Cette première semaine, comme souvent avec la mort et la perte, a créé une ouverture dans l'air qui rendait tout le monde plus proche de ce que je veux être tout le temps: profondément authentique, vulnérable, prêt à prendre des risques et plein d'intentions. Mon cœur souffre pour cette qualité abondamment dans la vie quotidienne, pour les personnes qui partagent ma passion et la volonté de viser à vivre de cette façon chaque seconde de notre vie éveillée.

Avant que le Shiva ne commence, je craignais qu'Arnina et moi ne soyons seules et que personne ne viendrait. Cela ne s'est pas matérialisé. Il y avait un filet régulier de gens qui venaient, il y avait de douces surprises, il y avait des souvenirs d'Inbal qui m'avaient touchée, des conversations profondes sur la communauté et une présence constante des gens avec moi pendant des jours, même après le départ d'Arnina.

Je suis béni avec un très grand réseau de personnes qui m'aiment et que j'aime. Ces jours depuis qu'Inbal est mort, j'ai vraiment cristallisé la différence entre ce réseau et ce que j'appelle la communauté. D'une part, la communauté signifie que les relations sont entre tout le monde et tous les autres, pas seulement chaque personne et moi. Pour une autre, la communauté signifie faire des choses ensemble, pas seulement s'aimer. Il n'y a pas de structure dans ma vie. La seule communauté que je connaissais ces derniers temps était Inbal et sa famille, et les gens qui se sont rassemblés autour d'Inbal, à la fois pour la soutenir et pour célébrer le dynamisme qu'elle a inspiré tout autour d'elle à vivre.

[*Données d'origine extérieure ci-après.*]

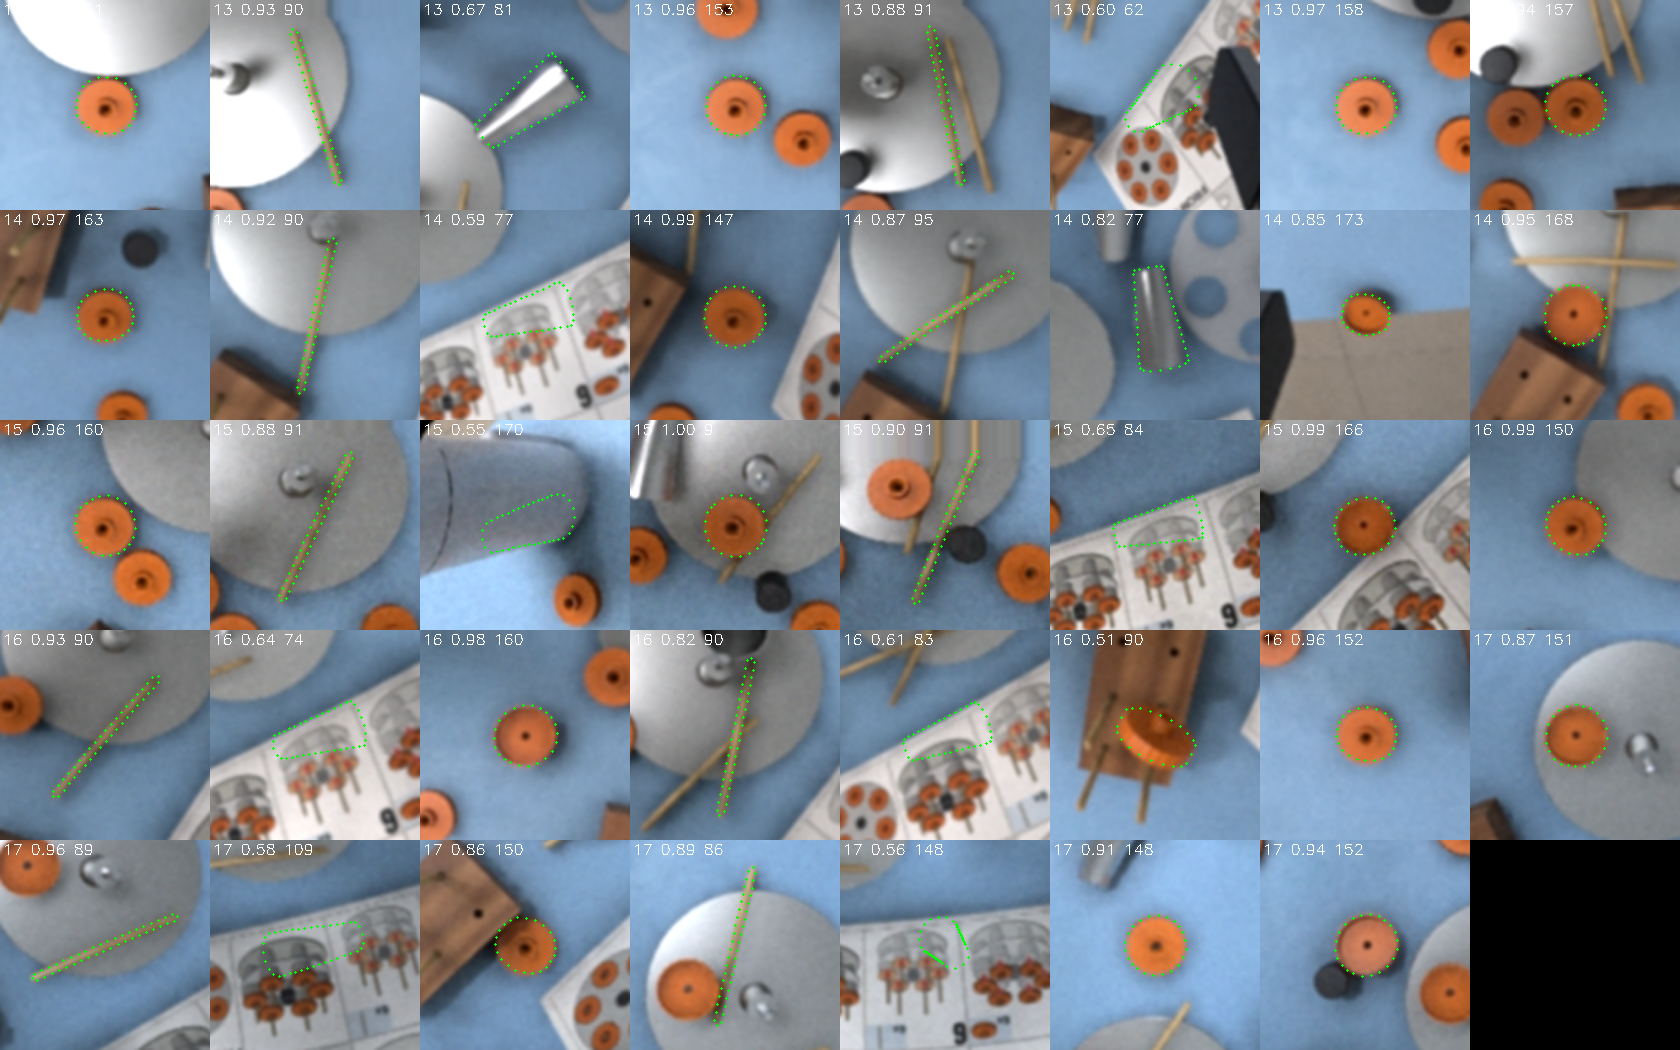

À un moment donné, j'ai invité les personnes présentes dans ma maison à participer à une conversation sur la communauté: l'ont-elles? Est-ce qu'ils le veulent? Comment peuvent-ils combler le fossé entre notre besoin humain et l'héritage évolutionnaire de vivre en communauté, et l'aliénation et l'isolement de la vie moderne qui rend la communauté presque impossible? Ce qui a émergé était un petit peu de consolation du destin partagé: aucun d'entre nous avait de bonnes réponses.

Mon organisme sait que cela ne suffit pas. Je suis constitutionnellement incapable de masquer le besoin de communauté, et je veux le créer. Pourtant, ce n'est pas le moment d'investir de l'énergie. Ceci, le deuil et la perte, est un temps pour la moisson, pas pour le semis.

Un ami m'a écrit et m'a dit: "La présence des gens pendant le Shiva est très ferme et guérissante! Après le Shiva, lorsque l'attente se relâche, vous pouvez sentir la présence de l'absence plus brusquement. "Il n'y a pas de fin à cette pièce, parce que le deuil prendra probablement le reste de ma vie. Cependant, il est important de partager, même lorsque la perte est si fraîche, parce que la perte de la communauté dans toutes nos vies depuis le début de la modernité est si intense et si oubliée en même temps. Dans des moments comme celui-ci, il n'y a aucun moyen de masquer cette perte. J'ai l'intention de faire quelque chose, au moins pour moi-même, pour créer une communauté, localement, une fois que j'aurai traversé cette période initiale et que je retrouverai de la résilience et de l'énergie. Pour l'instant, je vais m'appuyer sur les nombreuses personnes que je connais et que j'aime, en tant qu'individus absents de la communauté, pour créer un pont entre la perte et la vie future que je pourrais avoir.

Les trois œuvres sur cette page sont de Nancy Katz, d'une exposition en ligne de son travail sur la galerie d'art Tikkun.